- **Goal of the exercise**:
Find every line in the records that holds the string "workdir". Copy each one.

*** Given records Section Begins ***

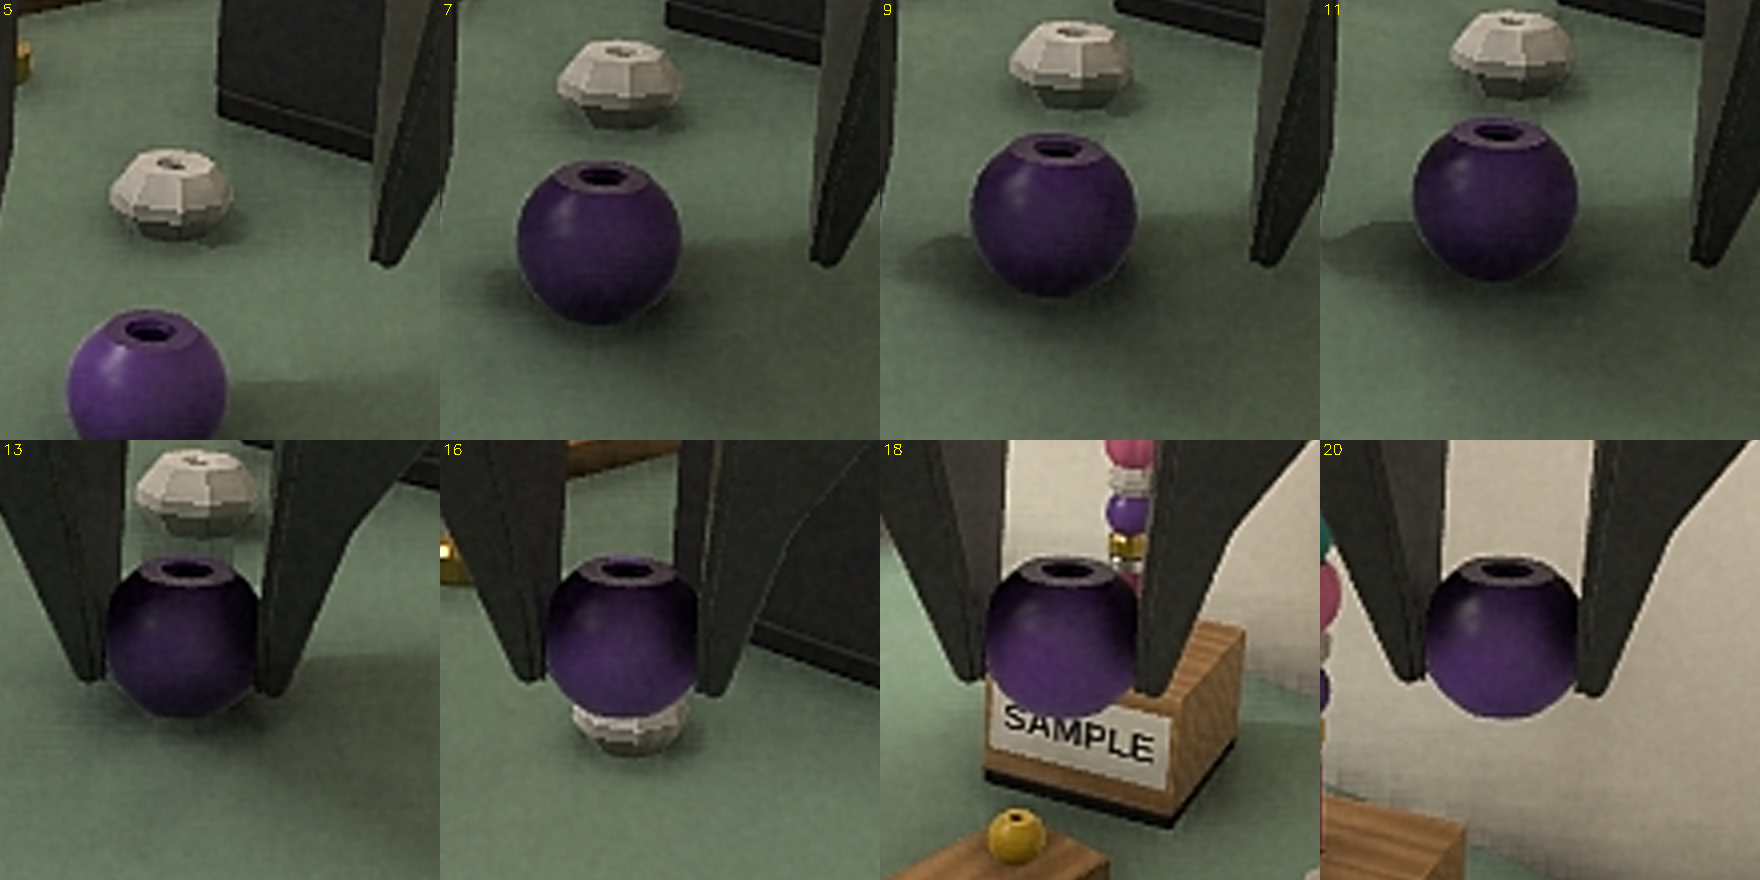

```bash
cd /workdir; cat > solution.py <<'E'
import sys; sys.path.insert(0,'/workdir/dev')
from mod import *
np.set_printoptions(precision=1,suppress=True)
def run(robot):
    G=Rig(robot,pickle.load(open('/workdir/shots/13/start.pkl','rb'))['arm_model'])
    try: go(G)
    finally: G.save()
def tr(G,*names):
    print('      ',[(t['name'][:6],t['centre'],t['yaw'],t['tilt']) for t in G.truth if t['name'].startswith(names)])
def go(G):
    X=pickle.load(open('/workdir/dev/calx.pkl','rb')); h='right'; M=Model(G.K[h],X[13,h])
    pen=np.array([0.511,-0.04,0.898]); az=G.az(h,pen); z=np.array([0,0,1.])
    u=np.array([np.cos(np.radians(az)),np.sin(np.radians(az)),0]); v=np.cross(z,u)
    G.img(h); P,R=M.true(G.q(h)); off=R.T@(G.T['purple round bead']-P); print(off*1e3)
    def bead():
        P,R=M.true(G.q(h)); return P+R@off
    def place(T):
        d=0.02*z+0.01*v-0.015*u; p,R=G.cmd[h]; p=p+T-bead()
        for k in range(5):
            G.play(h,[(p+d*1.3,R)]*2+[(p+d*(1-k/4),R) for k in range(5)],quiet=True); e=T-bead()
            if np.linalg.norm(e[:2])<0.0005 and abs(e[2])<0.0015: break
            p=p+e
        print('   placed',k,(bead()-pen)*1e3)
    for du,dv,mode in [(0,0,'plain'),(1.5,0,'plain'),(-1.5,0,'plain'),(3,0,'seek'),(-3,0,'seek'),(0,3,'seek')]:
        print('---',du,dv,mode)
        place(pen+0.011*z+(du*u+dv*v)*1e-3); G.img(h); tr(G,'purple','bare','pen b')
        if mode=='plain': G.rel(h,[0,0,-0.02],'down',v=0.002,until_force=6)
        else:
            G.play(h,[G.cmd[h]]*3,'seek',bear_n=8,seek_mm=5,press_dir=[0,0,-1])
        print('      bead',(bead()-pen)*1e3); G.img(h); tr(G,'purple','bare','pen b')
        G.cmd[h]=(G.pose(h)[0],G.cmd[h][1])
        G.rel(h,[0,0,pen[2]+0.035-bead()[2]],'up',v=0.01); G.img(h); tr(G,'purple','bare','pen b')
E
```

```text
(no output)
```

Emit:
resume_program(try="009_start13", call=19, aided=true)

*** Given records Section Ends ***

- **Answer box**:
cd /workdir; cat > solution.py <<'E'
import sys; sys.path.insert(0,'/workdir/dev')
    G=Rig(robot,pickle.load(open('/workdir/shots/13/start.pkl','rb'))['arm_model'])
    X=pickle.load(open('/workdir/dev/calx.pkl','rb')); h='right'; M=Model(G.K[h],X[13,h])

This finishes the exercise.